JAKARTA - Para penderita diabetes kini dapat mengkonsumsi teh manis tanpa merasa was-was. Pasalnya, Mahasiswa Fakultas Teknologi Pertanian (FTP) Universitas Gadjah Mada (UGM) Yogyakarta menghadirkan inovasi baru berupa Cipcup Tea.
Cipcup Tea berasal dari tanaman ciplukan. Tanaman yang banyaknya tumbuh di sawah saat musim panen palawija dan kacang tanah itu buahnya sering dikonsumsi anak-anak karena rasanya yang manis. Tidak hanya buah, batang dan daun tanaman ciplukan banyak dimafaatkan sebagai ramuan obat seperti, diabetes, darah tinggi, kencing manis, luka dan sakit tenggorokan.
Menyadari manfaat ciplukan, lewat tangan kreatif Denok Kumalasari, Rahmi Wijayanti, Intin Nurwati, dan Ridho Andika Putra hadirlah teh celup ciplukan dengan label Cipcup Tea. Denok menyebutkan, selama ini pengolahan tanaman ciplukan masih sangat tradisional.

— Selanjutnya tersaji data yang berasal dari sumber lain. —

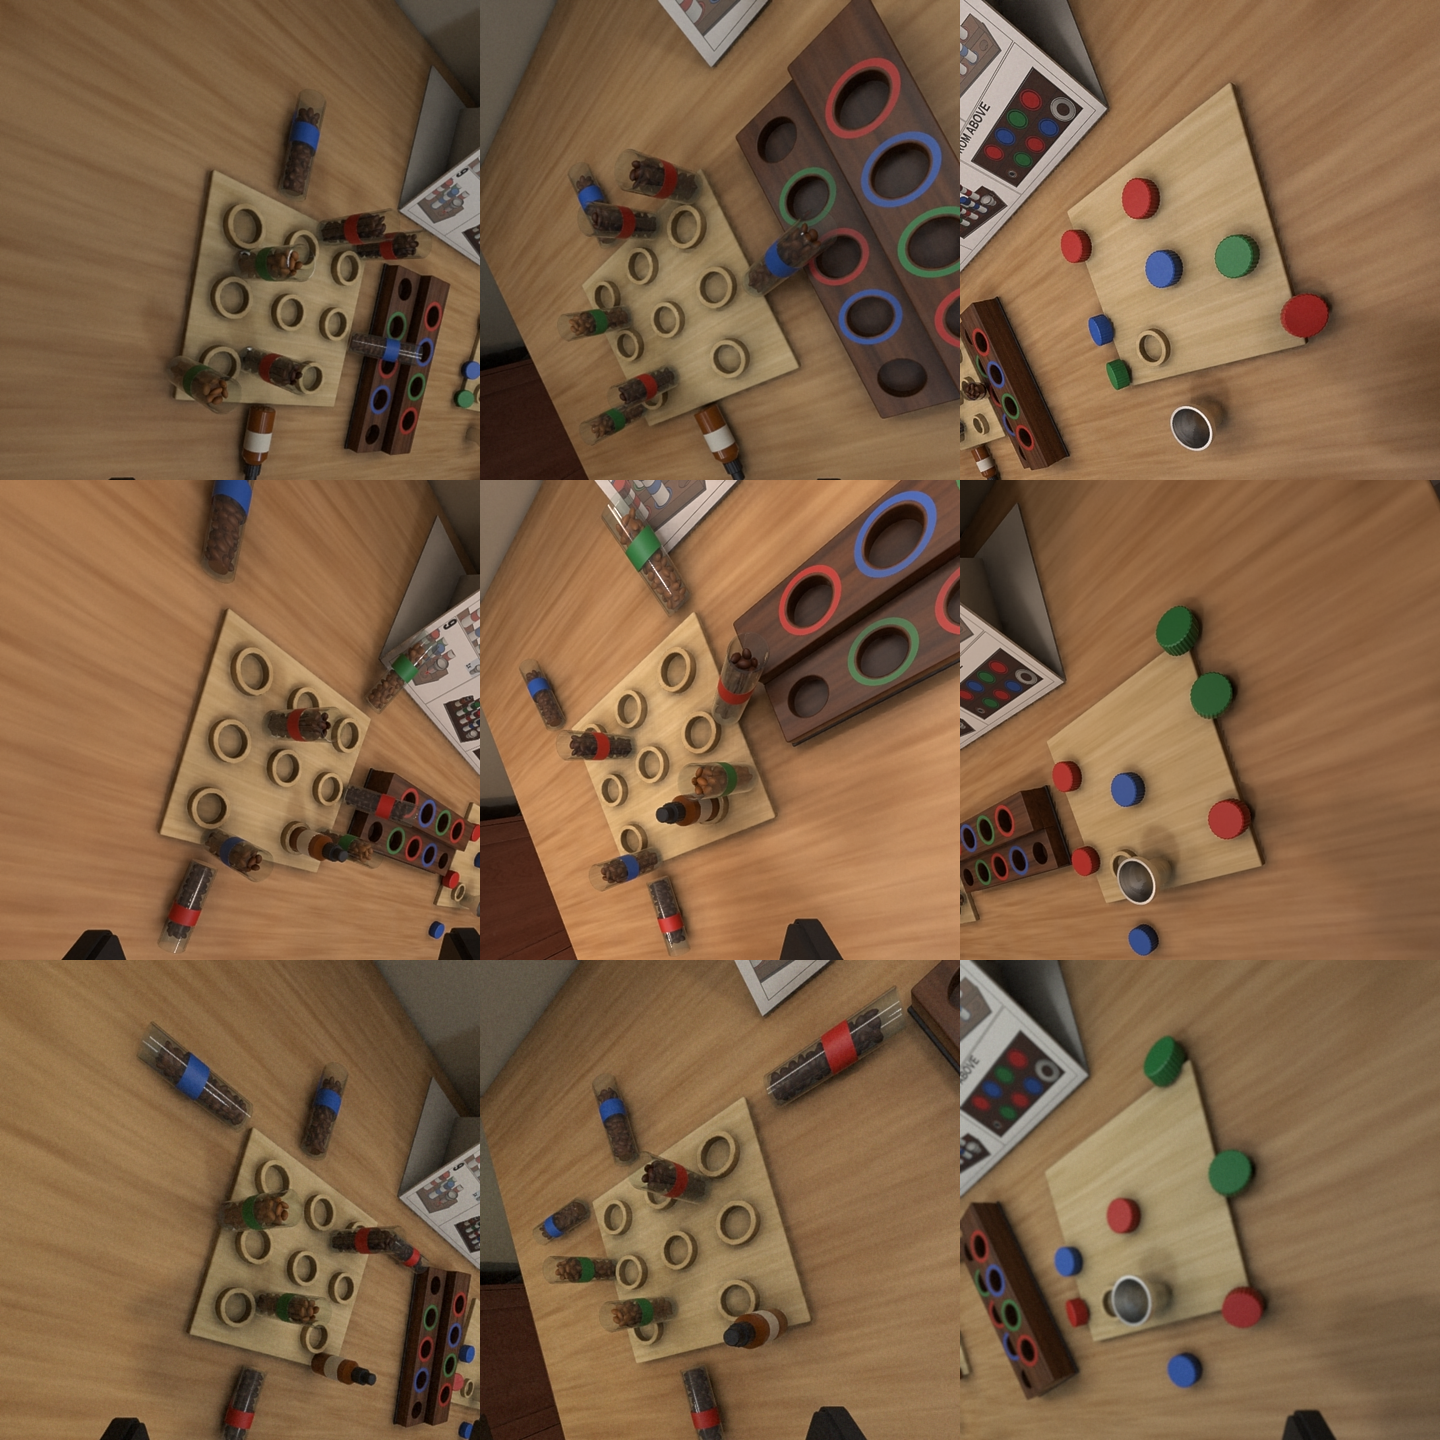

"Biasanya, mereka yang ingin mengkonsumsi ciplukan harus merebusnya terlebih dahulu, Kemudian air rebusannya baru dijadikan obat," ujar Denok, seperti dinukil dari laman UGM, Sabtu (21/7/2012).
Menurut Denok, ciplukan mengandung senyawa flavonoid yang berfungsi menurunkan kadar gula darah pada penderita diabetes. Senyawa flavonoid yang terkandung mencapai empat persen, sehingga penderita diabetes aman untuk mengkonsumsi teh ini.
"Para penderita diabet memiliki insulin yang tidak berfungsi, sehingga tak mampu mengubah gula dalam tubuh menjadi energi. Maka dari itu, flavonoid ini mampu memberbaiki fungsi insulin dalam tubuh," papar gadis kelahiran Sleman ini.
Sementara itu, Rahmi menyebutkan, penggunaan sari daun stevia dalam Cipcup Tea bukan tanpa alasan. Daun Stevia mengandung senyawa gtikosida diterpen dengan tingkat kemanisan antara 200-300 kali dari gula tebu, tetapi tetap berkalori rendah.
"Makanya, daun stevia kami pilih sebagai pengganti pemanis (gula) dalam Cipcup Tea, yang tentunya baik dikonsumi bagi penderita diabetes. Selain itu, stevia juga bisa membantu program diet dan mengatur tekanan darah," ujar Rahmi menambahkan.
Teh olahan keempat mahasiswa ini sangatlah praktis dan lebih tahan lama. Bahkan, Cipcup Tea juga telah mendapat sertifikat dari MUI. "Waktu kadaluarsa teh ini hampir sama dengan teh pada umumnya, yakni hingga dua tahunan," ungkap Denok.
Proses pembuatan Cipcup Tea diawali dengan pengeringan batang dan daun tanaman ciplukan dalam oven bersuhu 200 derajat celsius selama 6-7 jam. Proses pengeringan ini dilakukan hingga kadar air dalam ciplukan hanya 3-4 persen.
"Tapi sekarang kami lebih memilih untuk menggunakan ciplukan yang sudah kering dari kelompok tani Bina Argo Mandiri, Dongkelan. Ciplukan kering ini bisa kami dapatkan hanya dengan mengeluarkan kocek Rp20 ribu per kilogram," imbuh Denok.
Setelah kering, proses selanjutnya adalah menggiling daun ciplukan hingga menjadi serbuk. Setelah itu, ditambahkan daun stevia dan teh hijau kering, baru dikemas dalam kantong teh celup.
Rahmi memaparkan, dalam satu kali produksi, Cipcup Tea menggunakan 1.200 gram ciplukan kering, 800 gram stevia kering, dan 400 gram teh hiaju kering. Dari bahan-bahan tersebut dihasilkan sebanyak 2.000 kantong teh ciplukan untuk 200 pack Cipcup Tea. "Kami kemas satu pack berisi 10 kantong dengan berat 12 gram dengan harga Rp8.000," ujarnya menambahkan.
Saat ini, Cipcup Tea memang belum dipasarkan secara luas. Namun, ke depan, mereka sudah berencana akan membuat sistem keagenan dan menitipkannya ke beberapa apotek. "Kami juga memiliki komitmen, penghasilan dari penjualan teh ciplukan ini sebesar 2,5 persennya akan disalurkan untuk penderita diabetes yang kurang mampu," tandasnya.